In definitiva, a detta del Giudicante, l'erronea convinzione della colpevolezza della persona accusata è sufficiente per escludere l'elemento soggettivo del reato di calunnia in capo a Beta, con conseguente pronuncia sfavorevole nei confronti dell'attore Alfa.

Osservazioni

La sentenza in esame pone un interrogativo di grande attualità, soprattutto in un periodo storico nel quale la crisi economica ha incrementato il ricorso allo strumento penale – cui i consociati possono accedere anche in maniera gratuita – rispetto a quello civile.

La mera archiviazione del procedimento penale, o la sentenza assolutoria, non danno il diritto a ricevere dal denunciante-querelante alcun risarcimento da parte del denunciante-querelante e questo sulla scorta di un ragionamento di ampio respiro che affonda le proprie radici nella struttura di base del nostro sistema penale: l'esercizio dell'azione penale è demandata per legge agli organi pubblici che, di conseguenza, si assumono la responsabilità di perseguire il reato “liberando” il denunciante.

Proprio per tale ragione, ove qualcuno volesse richiedere il risarcimento dei danni subiti a causa di una denuncia infondata, dovrebbe inserire nel proprio atto tutti gli elementi idonei a provare il dolo del denunciante o, più propriamente, a provare che il denunciante conoscesse ab origine della sua innocenza.

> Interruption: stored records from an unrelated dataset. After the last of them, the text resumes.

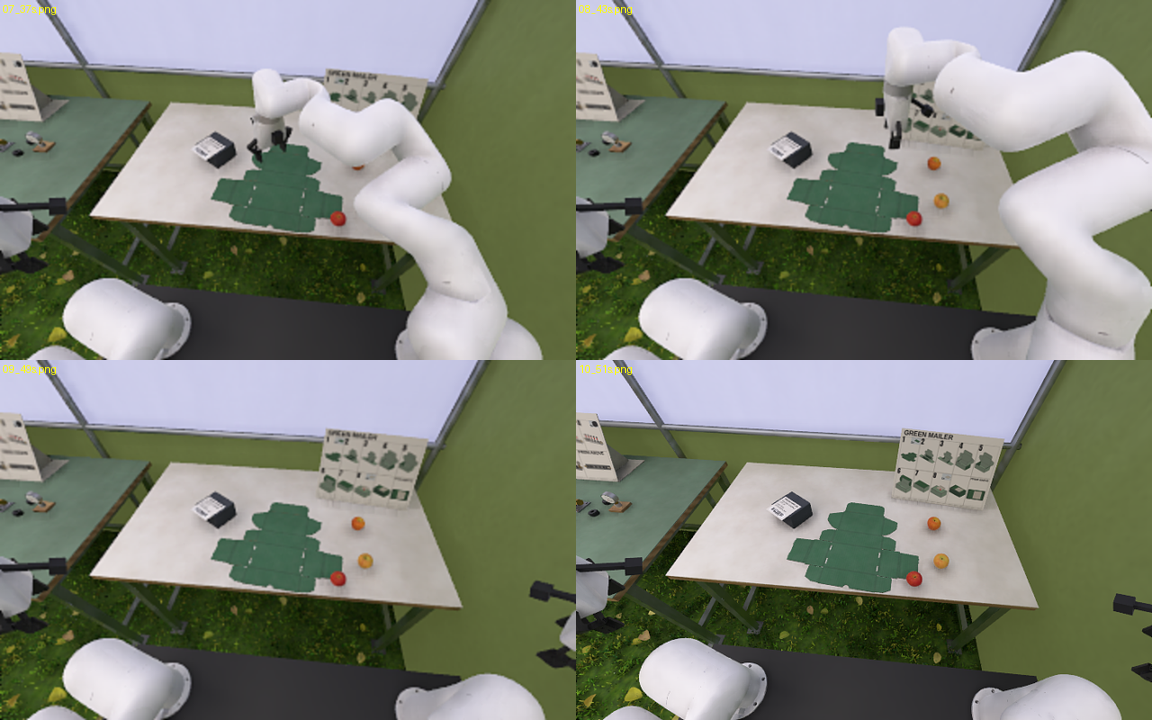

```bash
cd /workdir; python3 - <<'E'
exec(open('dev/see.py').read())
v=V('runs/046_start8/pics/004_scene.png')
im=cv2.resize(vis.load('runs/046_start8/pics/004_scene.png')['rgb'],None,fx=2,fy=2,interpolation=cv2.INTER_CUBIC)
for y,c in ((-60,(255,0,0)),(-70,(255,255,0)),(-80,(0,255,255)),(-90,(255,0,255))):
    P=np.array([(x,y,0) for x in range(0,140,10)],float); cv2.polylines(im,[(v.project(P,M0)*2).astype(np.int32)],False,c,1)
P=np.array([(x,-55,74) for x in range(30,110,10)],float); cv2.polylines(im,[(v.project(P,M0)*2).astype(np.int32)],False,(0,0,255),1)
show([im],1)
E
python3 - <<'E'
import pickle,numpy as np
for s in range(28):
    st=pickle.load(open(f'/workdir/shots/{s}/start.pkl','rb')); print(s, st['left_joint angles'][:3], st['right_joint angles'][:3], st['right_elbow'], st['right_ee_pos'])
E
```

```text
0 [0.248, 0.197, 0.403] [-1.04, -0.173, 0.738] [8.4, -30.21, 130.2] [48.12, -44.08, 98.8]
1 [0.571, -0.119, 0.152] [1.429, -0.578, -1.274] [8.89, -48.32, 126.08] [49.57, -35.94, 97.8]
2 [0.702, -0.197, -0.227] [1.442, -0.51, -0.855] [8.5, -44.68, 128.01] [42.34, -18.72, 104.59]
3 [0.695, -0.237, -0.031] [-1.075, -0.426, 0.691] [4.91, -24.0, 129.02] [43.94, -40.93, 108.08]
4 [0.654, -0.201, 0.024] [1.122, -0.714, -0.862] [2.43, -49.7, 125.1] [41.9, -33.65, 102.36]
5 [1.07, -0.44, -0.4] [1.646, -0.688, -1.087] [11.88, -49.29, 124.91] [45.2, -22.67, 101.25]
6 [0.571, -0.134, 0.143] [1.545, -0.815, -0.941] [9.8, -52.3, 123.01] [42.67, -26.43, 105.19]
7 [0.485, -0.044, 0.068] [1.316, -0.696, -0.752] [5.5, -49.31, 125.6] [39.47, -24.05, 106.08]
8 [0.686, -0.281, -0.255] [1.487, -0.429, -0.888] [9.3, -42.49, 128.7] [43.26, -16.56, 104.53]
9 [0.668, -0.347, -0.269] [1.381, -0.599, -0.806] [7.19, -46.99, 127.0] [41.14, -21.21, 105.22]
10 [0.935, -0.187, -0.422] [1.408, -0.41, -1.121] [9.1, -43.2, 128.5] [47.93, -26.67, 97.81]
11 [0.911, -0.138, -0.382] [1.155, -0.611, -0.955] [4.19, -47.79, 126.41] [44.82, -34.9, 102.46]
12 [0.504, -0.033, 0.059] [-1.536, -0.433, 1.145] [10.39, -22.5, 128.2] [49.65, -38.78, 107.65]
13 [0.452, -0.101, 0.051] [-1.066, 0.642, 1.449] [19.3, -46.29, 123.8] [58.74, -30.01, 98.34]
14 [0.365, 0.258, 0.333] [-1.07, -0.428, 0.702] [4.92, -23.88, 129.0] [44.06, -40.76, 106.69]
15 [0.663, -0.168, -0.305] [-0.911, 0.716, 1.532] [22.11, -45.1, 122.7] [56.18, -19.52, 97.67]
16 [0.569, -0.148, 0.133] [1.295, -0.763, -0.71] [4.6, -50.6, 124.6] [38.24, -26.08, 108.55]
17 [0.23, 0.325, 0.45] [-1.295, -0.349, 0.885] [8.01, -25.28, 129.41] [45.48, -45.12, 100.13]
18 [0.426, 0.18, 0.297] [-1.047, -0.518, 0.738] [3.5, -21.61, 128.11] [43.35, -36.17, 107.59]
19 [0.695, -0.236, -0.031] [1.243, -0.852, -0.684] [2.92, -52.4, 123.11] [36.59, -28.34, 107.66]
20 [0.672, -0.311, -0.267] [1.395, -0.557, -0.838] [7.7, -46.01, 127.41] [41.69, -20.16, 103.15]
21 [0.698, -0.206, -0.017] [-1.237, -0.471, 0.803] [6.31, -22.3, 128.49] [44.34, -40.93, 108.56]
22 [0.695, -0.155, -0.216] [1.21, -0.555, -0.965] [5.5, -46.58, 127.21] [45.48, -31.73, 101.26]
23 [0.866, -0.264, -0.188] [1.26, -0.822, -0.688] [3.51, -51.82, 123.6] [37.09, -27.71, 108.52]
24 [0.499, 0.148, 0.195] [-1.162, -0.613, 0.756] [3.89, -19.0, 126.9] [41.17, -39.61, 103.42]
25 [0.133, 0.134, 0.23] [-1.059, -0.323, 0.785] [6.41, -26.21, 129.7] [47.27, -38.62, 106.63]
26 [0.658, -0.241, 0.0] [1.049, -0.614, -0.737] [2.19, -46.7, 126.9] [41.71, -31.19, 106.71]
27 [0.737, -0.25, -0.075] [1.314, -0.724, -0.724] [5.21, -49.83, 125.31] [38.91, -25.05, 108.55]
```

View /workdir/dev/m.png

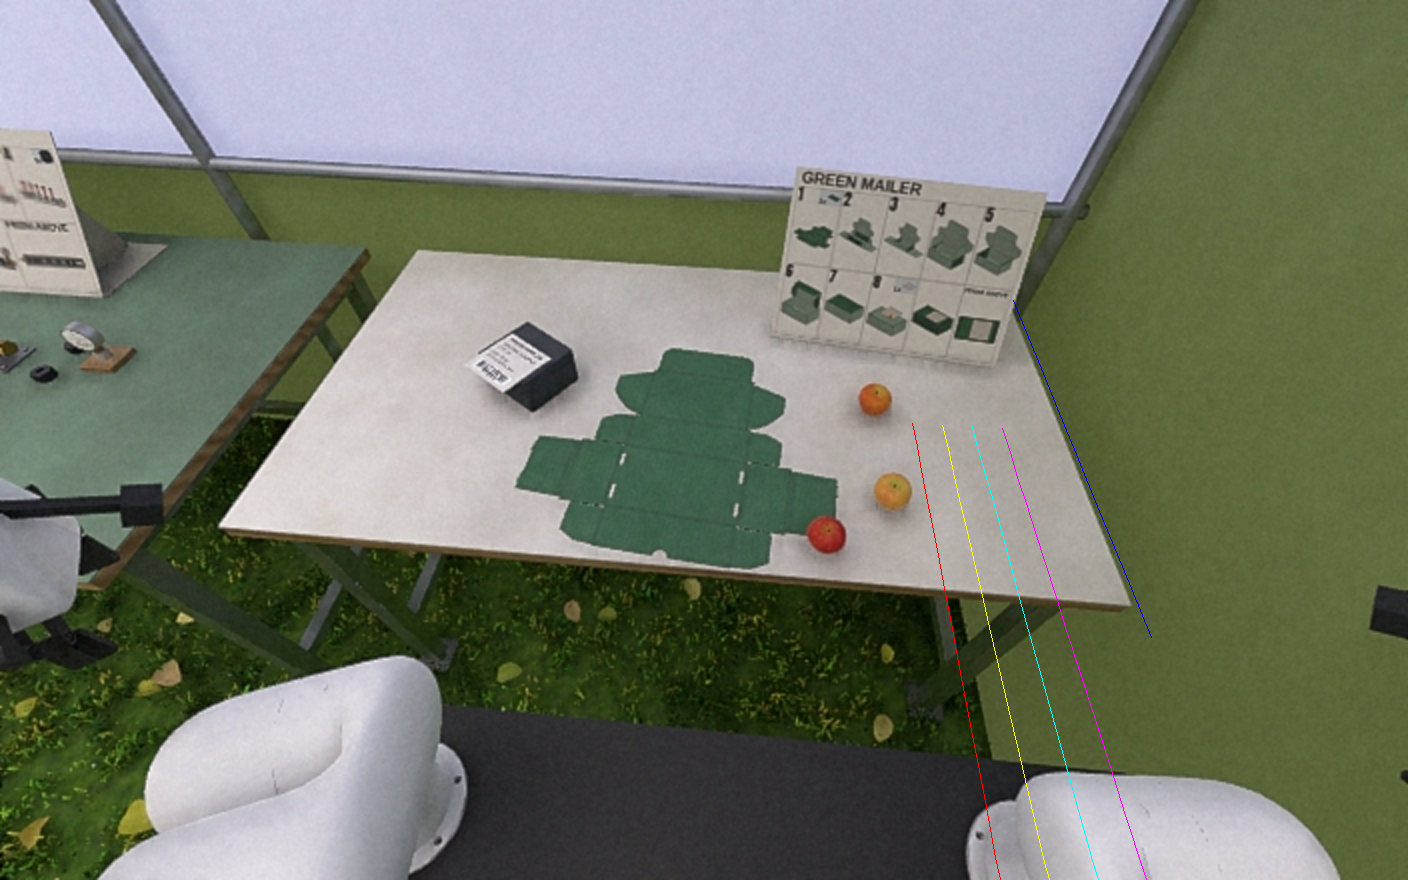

Il mero richiamo al decreto di archiviazione, o alla sentenza di assoluzione, non è di per sé sufficiente, proprio in virtù del fatto che, con l'intervento dell'autorità pubblica, la responsabilità dell'azione penale passa dal denunciante all'organo procedente.

Spesso, infatti il coinvolgimento di un innocente in un procedimento penale con la conseguente necessità di difendersi, non discende direttamente - e in stretto rapporto causale - con la denuncia, ma dalla valutazione errata da parte del Pubblico Ministero.

Solo la denuncia calunniosa è foriera di diritti risarcitori in capo al denunciato ed è la prova dell'elemento soggettivo che deve fungere da cardine ai fini della richiesta giudiziale in sede civile.